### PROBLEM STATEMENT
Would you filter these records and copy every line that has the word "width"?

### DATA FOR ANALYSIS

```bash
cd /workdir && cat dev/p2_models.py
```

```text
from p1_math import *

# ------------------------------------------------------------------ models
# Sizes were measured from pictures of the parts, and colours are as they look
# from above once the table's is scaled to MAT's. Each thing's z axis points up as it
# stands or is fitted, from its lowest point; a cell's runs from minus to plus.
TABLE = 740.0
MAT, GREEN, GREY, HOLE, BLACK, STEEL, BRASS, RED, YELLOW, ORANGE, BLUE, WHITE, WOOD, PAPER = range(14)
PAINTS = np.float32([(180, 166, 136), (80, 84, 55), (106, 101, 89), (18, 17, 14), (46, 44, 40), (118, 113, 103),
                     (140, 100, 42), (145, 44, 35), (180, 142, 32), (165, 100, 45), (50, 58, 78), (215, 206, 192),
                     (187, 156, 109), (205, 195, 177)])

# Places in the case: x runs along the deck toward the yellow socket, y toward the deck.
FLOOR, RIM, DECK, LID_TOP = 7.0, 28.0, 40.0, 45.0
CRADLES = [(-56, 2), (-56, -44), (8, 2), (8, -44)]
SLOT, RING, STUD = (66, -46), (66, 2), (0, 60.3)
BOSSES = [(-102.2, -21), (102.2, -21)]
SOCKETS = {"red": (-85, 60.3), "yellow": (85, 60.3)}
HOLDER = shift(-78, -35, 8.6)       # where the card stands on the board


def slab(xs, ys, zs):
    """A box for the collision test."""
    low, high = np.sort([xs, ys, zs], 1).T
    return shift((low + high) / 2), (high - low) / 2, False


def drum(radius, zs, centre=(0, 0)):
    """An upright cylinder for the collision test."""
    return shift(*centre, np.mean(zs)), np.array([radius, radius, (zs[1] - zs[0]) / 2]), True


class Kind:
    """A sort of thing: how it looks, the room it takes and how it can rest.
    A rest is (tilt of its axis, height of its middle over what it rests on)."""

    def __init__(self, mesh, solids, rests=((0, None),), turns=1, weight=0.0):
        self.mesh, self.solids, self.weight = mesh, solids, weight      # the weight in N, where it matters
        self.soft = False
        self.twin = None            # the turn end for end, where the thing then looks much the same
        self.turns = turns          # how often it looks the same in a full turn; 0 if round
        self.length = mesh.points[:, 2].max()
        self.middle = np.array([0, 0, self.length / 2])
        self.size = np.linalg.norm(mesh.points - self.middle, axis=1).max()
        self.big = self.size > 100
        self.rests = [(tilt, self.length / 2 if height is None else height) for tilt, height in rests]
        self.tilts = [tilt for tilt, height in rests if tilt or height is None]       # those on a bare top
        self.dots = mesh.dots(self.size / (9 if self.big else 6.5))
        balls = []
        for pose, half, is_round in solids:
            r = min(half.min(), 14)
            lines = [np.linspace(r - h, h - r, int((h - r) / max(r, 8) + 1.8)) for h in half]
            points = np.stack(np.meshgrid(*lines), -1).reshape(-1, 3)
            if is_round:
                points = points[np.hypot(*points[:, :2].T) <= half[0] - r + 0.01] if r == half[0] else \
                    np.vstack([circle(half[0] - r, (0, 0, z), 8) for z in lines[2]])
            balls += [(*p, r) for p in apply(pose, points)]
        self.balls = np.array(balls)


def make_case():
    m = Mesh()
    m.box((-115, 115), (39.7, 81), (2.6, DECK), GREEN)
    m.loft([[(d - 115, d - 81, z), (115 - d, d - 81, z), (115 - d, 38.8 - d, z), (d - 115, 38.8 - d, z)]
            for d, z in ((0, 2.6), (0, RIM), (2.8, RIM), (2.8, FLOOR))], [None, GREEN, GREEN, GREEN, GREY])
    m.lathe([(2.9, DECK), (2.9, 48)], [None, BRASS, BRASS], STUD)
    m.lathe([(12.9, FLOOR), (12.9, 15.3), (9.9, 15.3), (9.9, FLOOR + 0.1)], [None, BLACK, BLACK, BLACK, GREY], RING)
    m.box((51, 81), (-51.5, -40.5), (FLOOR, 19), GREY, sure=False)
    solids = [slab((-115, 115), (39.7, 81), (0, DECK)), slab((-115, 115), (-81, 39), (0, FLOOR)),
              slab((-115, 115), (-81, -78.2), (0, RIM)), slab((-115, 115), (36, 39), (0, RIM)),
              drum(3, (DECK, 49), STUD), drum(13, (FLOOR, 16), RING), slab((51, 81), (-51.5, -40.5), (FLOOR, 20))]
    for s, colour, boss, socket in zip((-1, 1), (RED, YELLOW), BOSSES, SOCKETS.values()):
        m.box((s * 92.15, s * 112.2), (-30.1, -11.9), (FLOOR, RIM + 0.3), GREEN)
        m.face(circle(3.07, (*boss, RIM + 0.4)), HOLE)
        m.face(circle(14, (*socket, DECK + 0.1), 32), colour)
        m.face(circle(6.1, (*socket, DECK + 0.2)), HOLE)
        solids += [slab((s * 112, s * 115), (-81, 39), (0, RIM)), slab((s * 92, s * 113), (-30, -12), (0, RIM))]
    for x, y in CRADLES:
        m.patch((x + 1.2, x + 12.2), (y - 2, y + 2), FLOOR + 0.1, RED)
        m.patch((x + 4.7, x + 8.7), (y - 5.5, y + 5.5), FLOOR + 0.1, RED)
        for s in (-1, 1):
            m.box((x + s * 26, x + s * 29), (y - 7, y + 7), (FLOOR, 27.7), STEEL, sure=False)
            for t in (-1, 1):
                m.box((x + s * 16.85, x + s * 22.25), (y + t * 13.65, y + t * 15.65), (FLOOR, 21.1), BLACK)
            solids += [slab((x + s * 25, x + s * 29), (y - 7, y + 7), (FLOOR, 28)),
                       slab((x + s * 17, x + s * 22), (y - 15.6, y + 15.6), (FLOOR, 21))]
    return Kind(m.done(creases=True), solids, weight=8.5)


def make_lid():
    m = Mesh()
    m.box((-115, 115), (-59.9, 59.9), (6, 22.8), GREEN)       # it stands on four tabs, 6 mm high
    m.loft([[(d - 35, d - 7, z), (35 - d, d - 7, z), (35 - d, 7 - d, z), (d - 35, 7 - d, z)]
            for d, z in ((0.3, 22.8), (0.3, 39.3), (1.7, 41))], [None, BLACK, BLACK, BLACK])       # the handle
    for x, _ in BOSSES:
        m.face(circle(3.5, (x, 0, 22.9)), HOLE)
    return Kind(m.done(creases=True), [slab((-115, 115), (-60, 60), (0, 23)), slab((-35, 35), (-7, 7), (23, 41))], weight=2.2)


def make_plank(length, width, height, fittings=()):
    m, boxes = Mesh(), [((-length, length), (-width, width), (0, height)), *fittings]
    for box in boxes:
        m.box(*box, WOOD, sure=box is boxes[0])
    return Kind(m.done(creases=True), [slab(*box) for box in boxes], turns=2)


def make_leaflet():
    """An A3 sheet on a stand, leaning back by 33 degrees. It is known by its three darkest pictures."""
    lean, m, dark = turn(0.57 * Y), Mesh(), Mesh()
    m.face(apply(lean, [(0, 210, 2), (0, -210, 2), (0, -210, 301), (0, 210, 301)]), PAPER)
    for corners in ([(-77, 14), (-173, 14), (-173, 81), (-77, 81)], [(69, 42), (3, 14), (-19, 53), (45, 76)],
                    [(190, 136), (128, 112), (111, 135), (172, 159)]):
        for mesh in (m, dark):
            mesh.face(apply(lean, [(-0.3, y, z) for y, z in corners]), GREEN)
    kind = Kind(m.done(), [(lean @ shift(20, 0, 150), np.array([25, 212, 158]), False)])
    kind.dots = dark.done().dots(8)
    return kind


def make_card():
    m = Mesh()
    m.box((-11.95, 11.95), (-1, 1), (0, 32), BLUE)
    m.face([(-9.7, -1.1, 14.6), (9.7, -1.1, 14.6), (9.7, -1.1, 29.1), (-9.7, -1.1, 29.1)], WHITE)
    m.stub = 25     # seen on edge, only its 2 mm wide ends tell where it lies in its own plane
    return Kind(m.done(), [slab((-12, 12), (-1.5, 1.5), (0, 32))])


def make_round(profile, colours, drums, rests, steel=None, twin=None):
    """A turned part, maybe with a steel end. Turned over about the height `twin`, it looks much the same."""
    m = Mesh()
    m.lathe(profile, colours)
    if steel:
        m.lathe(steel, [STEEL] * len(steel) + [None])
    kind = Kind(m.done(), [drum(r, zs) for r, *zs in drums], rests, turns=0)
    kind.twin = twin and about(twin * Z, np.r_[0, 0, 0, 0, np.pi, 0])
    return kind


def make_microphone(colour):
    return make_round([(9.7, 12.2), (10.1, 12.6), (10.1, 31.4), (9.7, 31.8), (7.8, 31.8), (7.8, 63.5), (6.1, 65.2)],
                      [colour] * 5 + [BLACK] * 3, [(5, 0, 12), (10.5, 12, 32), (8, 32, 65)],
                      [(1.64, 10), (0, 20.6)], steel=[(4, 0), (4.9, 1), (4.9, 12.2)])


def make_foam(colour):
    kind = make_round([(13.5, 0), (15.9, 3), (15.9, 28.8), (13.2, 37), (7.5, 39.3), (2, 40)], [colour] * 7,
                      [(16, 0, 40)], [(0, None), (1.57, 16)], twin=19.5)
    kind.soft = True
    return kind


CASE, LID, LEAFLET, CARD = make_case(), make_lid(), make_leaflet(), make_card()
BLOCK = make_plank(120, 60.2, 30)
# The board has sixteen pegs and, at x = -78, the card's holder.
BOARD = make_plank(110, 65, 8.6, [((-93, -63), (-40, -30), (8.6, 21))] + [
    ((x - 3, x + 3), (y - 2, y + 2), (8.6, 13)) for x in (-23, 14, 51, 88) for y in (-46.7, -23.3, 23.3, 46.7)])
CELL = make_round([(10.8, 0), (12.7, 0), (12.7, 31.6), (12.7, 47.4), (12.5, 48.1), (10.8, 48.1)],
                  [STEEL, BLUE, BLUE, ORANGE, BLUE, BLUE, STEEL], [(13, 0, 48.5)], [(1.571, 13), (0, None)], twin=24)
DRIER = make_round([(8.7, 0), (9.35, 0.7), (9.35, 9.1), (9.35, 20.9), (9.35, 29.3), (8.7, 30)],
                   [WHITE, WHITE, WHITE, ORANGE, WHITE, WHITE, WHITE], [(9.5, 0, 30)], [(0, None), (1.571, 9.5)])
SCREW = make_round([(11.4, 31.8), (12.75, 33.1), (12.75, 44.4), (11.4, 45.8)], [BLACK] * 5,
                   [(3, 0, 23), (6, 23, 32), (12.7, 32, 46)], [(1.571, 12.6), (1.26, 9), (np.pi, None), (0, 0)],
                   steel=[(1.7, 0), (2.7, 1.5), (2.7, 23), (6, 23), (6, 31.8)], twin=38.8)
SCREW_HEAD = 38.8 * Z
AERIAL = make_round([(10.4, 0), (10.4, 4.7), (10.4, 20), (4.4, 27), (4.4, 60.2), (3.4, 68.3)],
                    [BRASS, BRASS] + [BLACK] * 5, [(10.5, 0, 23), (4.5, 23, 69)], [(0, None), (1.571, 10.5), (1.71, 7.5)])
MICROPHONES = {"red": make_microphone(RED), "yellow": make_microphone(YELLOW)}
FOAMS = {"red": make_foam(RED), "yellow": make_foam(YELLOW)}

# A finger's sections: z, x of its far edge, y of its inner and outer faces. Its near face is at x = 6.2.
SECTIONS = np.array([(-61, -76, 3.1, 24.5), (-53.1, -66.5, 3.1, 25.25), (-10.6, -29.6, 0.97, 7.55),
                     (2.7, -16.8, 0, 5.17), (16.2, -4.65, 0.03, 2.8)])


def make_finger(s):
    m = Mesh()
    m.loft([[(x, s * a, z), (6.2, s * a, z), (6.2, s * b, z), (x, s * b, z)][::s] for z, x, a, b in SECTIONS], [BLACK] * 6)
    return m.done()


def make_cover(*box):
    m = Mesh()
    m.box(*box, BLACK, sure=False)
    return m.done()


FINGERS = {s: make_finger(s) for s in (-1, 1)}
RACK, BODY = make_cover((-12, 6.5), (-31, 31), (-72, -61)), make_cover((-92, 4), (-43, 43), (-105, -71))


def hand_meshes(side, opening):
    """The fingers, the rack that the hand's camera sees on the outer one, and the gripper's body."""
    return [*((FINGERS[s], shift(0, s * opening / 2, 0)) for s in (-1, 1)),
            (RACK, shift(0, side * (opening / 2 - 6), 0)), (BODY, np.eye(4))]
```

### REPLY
def make_plank(length, width, height, fittings=()):
    m, boxes = Mesh(), [((-length, length), (-width, width), (0, height)), *fittings]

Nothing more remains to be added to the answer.